You were always very good at stripping the willow, I seem to remember,’ she said with a grin. ‘Does Gil dance?’

Angie raised her eyebrows. ‘To a fashion. We had some lessons a few years back too. He was very keen, but he’s not exactly a natural. We look a bit weird on a dance floor with him being two feet taller than me, but he doesn’t care.’ A picture of Gil cha-cha-cha-ing sprang into her mind and with it a huge surge of affection for the dear, sweet man. She’d dance with him in the middle of the atrium and not give a stuff how funny they looked at the first available opportunity. She couldn’t wait to see him and his lop-sided happy grin. She couldn’t wait for his long arms to fold around her.

‘I suppose we better get some sleep. Big day tomorrow. Especially for me,’ said Selina.

They paid the bill and walked slowly up the hill, arm in arm for support as they’d had a lot of wine. King was asleep on the patio chair outside the front door like a large ginger sentry. Emerick’s flat was cosy and inviting, the beds were soft and clean, a breeze stirred through the wooden slats of the window shutters. They both slept like logs.

DAY SEVEN

Chapter 15

They drifted awake within minutes of each other to the sounds of a town rousing, and rooms filled with slices of bright sunshine.

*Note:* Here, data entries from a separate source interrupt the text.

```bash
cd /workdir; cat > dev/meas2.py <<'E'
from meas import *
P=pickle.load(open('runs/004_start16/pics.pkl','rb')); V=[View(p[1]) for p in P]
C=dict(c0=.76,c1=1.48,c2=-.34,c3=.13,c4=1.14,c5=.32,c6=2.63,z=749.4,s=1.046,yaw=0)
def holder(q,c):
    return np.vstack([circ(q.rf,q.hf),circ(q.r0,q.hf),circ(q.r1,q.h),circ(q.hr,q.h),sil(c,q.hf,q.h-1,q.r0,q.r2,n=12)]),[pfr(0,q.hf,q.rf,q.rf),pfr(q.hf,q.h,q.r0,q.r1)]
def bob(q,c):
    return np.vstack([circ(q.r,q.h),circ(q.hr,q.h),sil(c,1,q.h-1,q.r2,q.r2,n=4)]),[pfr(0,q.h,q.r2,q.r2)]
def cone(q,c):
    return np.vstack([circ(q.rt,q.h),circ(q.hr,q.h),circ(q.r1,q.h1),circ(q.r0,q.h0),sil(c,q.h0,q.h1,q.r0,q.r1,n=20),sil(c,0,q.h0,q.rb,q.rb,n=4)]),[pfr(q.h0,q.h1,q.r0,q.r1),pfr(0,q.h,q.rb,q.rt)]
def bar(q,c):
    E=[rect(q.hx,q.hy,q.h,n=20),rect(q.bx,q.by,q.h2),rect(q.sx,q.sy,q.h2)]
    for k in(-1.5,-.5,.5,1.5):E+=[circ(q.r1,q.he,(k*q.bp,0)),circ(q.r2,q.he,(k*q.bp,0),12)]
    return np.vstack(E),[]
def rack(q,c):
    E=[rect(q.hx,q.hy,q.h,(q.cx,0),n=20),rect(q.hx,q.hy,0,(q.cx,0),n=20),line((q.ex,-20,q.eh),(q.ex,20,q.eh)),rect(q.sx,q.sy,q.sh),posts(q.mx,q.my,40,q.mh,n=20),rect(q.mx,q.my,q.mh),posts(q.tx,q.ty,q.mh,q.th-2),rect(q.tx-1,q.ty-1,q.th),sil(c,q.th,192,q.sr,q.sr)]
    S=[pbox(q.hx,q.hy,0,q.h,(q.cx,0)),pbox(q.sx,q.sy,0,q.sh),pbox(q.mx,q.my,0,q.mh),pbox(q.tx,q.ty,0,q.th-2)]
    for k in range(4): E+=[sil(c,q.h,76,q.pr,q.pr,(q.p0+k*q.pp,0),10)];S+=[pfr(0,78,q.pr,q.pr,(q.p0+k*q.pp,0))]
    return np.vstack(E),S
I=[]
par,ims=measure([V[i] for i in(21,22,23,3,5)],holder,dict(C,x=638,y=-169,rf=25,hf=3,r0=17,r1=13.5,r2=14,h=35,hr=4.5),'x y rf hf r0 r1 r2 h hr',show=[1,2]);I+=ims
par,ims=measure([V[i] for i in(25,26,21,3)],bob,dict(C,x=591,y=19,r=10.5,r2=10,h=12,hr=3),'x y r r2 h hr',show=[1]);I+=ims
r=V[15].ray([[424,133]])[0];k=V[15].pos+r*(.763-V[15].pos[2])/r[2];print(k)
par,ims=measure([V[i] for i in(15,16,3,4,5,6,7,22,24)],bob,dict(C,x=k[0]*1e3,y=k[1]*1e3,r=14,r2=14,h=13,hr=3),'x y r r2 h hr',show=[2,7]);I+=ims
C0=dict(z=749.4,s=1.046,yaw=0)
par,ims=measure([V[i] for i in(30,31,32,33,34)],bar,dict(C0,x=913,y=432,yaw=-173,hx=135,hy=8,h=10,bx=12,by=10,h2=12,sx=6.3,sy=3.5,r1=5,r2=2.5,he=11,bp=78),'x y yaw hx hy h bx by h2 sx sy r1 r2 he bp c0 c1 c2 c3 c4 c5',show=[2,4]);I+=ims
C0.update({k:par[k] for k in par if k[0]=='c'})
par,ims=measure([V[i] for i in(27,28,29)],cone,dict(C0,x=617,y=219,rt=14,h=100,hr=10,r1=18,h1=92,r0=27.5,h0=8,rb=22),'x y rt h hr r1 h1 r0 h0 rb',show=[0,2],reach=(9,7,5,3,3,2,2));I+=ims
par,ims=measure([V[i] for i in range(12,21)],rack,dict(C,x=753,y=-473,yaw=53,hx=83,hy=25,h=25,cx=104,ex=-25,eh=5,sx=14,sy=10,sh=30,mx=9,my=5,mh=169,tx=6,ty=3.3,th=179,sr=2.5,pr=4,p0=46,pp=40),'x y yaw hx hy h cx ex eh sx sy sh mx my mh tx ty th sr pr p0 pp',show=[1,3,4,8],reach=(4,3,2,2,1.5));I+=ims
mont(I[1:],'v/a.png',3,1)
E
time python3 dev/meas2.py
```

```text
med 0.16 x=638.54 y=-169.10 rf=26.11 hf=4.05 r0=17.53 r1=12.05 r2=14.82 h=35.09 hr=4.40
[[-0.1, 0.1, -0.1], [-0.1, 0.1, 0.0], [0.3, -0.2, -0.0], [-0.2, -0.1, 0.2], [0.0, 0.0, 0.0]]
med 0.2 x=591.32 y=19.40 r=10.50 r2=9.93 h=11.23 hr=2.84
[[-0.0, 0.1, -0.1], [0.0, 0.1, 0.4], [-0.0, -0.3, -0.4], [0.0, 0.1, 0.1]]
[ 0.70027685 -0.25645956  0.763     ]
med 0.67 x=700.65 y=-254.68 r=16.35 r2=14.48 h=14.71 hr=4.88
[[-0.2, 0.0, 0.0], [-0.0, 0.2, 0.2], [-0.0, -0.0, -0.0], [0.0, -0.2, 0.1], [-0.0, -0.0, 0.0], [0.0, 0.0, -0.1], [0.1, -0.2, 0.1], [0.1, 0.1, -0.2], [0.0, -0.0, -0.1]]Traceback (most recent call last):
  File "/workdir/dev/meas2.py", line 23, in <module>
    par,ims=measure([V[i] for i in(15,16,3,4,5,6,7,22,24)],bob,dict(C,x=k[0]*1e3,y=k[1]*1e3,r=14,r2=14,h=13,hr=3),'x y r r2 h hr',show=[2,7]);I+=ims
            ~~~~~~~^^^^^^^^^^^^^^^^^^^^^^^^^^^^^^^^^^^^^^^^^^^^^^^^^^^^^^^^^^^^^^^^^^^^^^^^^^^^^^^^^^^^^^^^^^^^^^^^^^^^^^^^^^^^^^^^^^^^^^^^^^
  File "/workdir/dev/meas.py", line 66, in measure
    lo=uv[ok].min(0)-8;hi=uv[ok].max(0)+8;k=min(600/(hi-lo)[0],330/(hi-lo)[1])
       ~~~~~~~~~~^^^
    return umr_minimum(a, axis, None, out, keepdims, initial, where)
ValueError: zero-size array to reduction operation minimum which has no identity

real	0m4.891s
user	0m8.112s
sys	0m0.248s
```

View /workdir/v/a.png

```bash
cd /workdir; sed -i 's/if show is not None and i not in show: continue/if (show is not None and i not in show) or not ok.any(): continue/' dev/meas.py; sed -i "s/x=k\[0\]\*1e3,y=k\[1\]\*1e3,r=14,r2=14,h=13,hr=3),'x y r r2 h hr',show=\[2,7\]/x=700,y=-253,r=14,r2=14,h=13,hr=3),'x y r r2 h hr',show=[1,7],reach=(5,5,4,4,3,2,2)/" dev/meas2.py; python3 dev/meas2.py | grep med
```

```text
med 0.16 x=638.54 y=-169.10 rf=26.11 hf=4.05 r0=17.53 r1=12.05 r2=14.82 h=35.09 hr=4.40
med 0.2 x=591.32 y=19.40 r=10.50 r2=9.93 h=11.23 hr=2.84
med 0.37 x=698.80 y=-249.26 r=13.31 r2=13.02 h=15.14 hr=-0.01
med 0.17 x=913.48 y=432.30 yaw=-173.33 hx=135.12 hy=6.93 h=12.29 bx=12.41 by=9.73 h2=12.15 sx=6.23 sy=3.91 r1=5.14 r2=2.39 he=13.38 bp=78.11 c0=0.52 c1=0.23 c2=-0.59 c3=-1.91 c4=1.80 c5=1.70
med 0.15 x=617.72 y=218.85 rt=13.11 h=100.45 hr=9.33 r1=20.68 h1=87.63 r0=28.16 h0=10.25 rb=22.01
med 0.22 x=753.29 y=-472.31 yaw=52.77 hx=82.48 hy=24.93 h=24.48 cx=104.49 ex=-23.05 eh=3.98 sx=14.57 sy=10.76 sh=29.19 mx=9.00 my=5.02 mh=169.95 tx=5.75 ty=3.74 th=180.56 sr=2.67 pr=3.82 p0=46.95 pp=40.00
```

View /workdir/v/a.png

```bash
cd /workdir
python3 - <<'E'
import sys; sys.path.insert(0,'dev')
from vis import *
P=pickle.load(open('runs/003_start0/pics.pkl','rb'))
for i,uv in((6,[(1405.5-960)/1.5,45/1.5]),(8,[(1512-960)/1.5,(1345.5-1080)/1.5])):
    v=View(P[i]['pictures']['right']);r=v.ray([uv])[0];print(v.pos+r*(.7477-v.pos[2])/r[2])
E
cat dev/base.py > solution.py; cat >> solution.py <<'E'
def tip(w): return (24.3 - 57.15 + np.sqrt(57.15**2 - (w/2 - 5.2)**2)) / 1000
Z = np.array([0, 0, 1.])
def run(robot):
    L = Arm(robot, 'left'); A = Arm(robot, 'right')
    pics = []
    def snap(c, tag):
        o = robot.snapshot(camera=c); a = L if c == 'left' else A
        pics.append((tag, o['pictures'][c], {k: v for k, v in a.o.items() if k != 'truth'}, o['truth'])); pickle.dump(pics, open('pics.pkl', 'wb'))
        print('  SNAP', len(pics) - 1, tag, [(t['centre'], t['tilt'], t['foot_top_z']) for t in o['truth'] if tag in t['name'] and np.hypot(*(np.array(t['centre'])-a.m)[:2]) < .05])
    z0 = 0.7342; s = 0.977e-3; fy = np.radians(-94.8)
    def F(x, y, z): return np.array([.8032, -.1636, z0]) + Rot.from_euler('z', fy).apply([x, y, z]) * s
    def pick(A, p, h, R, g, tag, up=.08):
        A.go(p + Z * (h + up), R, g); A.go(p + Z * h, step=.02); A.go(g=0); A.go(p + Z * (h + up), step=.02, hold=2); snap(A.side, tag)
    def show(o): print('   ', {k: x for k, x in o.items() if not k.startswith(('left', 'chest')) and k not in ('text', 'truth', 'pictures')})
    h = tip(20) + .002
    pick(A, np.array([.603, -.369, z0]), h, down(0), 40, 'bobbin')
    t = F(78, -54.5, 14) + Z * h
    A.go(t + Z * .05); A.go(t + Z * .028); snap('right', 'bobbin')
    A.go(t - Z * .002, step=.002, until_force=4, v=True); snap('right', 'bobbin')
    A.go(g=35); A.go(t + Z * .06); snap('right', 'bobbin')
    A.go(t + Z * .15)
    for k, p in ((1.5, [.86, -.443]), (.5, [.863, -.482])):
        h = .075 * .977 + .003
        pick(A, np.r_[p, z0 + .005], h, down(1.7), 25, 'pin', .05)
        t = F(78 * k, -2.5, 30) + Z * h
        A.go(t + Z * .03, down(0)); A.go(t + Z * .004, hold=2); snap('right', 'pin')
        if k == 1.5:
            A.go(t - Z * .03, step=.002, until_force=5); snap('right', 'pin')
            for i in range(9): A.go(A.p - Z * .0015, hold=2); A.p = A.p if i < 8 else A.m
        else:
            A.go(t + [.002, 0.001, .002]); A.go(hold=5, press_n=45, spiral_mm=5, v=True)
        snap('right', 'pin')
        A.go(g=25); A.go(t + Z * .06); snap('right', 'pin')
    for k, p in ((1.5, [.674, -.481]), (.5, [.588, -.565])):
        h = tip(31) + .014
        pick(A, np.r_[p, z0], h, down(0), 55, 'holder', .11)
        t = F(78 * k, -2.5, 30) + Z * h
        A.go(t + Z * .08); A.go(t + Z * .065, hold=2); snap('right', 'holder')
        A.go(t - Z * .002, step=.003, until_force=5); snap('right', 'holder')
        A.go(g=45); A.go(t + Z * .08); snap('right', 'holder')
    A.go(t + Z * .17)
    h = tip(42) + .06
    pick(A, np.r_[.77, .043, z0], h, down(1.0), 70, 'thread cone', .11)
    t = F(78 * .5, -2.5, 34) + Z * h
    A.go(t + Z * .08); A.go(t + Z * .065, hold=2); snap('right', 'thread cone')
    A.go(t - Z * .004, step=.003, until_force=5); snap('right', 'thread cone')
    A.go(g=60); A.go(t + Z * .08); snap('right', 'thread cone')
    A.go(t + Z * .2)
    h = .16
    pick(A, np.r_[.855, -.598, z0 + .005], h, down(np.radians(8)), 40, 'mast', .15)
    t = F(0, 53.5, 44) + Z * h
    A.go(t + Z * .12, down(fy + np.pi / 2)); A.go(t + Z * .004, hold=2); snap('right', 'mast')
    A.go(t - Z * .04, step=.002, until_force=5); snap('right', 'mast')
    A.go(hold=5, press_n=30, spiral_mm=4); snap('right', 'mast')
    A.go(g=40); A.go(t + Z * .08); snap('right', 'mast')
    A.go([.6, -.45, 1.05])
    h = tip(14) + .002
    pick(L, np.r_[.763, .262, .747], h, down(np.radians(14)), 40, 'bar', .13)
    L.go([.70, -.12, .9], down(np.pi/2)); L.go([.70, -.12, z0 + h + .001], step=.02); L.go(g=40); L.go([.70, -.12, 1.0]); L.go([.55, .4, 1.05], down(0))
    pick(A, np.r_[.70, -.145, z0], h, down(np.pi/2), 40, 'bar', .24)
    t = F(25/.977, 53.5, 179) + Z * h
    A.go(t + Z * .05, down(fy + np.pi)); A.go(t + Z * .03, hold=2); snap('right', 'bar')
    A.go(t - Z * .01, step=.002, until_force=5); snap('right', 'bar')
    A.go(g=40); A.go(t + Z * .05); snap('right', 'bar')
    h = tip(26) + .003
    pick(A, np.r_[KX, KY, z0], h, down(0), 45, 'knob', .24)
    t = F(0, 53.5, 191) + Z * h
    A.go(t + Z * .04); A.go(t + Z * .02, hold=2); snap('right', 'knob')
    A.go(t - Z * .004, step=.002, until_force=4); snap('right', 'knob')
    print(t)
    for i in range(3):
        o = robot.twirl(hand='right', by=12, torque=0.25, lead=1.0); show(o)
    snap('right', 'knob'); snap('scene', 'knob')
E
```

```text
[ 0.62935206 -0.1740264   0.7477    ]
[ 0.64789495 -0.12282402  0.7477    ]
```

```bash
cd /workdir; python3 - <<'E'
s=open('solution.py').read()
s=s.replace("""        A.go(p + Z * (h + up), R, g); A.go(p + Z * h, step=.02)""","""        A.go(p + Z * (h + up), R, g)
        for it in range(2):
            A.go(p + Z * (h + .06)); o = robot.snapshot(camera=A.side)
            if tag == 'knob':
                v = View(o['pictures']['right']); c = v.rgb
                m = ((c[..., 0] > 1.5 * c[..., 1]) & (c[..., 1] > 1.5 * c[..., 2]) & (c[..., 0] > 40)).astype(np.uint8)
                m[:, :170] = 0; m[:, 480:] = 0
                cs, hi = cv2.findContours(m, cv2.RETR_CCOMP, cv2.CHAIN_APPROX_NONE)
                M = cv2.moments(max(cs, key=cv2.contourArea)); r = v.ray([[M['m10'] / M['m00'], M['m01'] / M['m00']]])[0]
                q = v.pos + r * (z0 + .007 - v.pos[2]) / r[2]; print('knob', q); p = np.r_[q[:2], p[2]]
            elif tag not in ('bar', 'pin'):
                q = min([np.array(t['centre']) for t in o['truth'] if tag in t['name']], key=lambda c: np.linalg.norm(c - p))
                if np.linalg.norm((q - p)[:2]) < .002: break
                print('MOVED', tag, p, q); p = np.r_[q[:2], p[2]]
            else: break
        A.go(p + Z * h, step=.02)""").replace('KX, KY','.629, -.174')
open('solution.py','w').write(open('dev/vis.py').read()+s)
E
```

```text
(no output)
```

There was only an hour before Emerick collected them so they sat on the patio and waited, King hopping from one knee to another in a bid to test who was the most comfortable. They lifted their faces and felt the sun’s warmth caress their skin. An evening in Korčula, though not quite the one Selina had planned in her head, had been every bit as lovely as she had imagined. It would always stay in the box in her heart where all her most special memories were kept. And she was determined to have more to add to them now.